When Jackson Pollock received the commission to create a mural for the entry to Peggy Guggenheim's new townhouse, she was eager to present in her home a symbol of support for the new American brand of art she was beginning to champion in her gallery. The choice of subject was to be his, and the size, immense—8' 1 1/4" x 19' 10", meant to cover an entire wall. At the suggestion of Guggenheim's friend and advisor Marcel Duchamp, it was painted on canvas, not the wall itself, so it would be portable. Pollock wrote of his commission that it was:
"...with no strings as to what or how I paint it. I am going to paint it in oil on canvas. They are giving me a show November 16 and I want to have the painting finished for the show. I've had to tear out the partition between the front and middle room to get the damned thing up. I have it stretched now. It looks pretty big, but exciting as all hell."
Pollock signed a gallery contract with Guggenheim in July 1943. The terms were $150 a month and a settlement at the end of the year if his paintings sold. He intended to have the mural done by the time of his show in November. However, as the time approached, the canvas for the mural was untouched. Guggenheim began to pressure him. Pollock spent weeks staring at the blank canvas, complaining to friends that he was "blocked," and seeming to become both obsessed and depressed.

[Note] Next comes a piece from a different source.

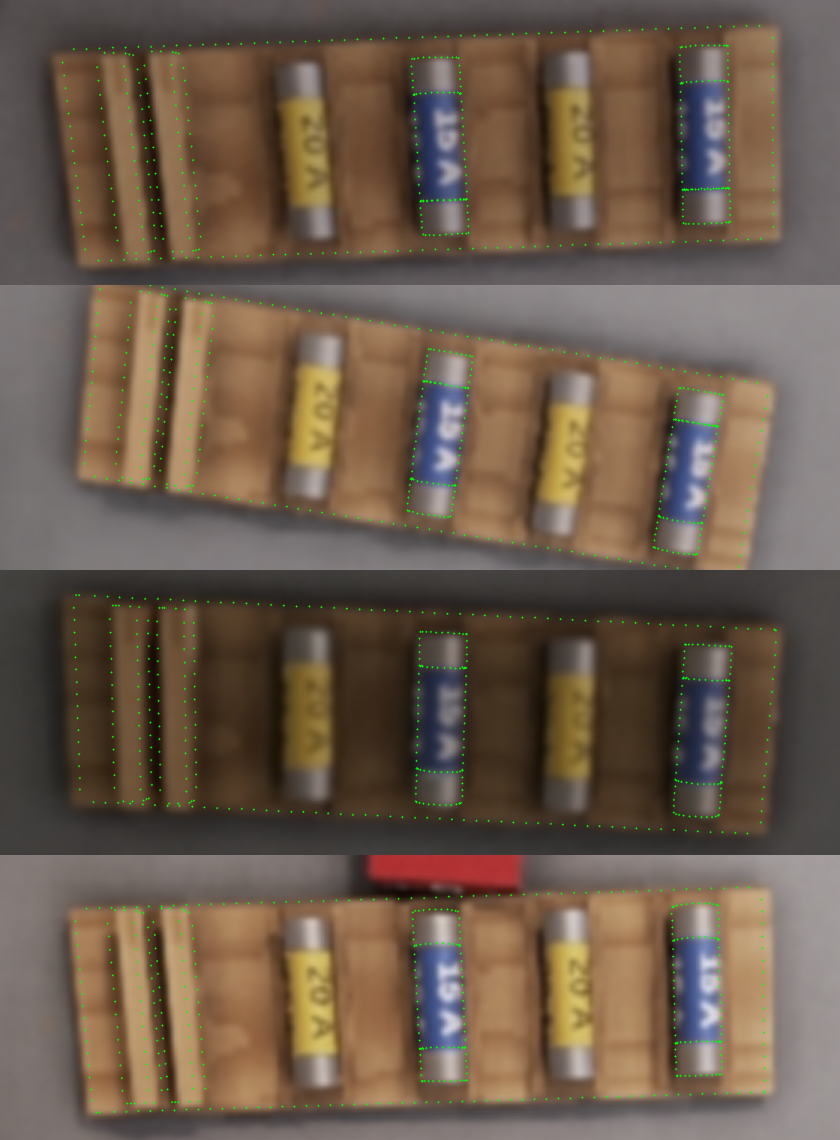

Finally, he painted the entire canvas in one frenetic burst of energy around New Year's Day of 1944—although the painting bears the date 1943. Pollock told a friend years afterward that he had had a vision:
"It was a stampede...[of] every animal in the American West, cows and horses and antelopes and buffaloes. Everything is charging across the surface."
Pollock's "vision" may have been a memory from his childhood in the American West. While there is some suggestion of figuration within Mural, its overall impact is that of abstraction and freedom from the restrictions imposed by figures.
A special installation in the National Gallery of Art’s East Building features Pollock's Mural, on loan from the University of Iowa Museum of Art. Also on view are paintings and works on paper by Pollock from the Gallery’s collection, including Number 1, 1950 (Lavender Mist) (1950). The installation marks the debut of Mural in Washington, DC.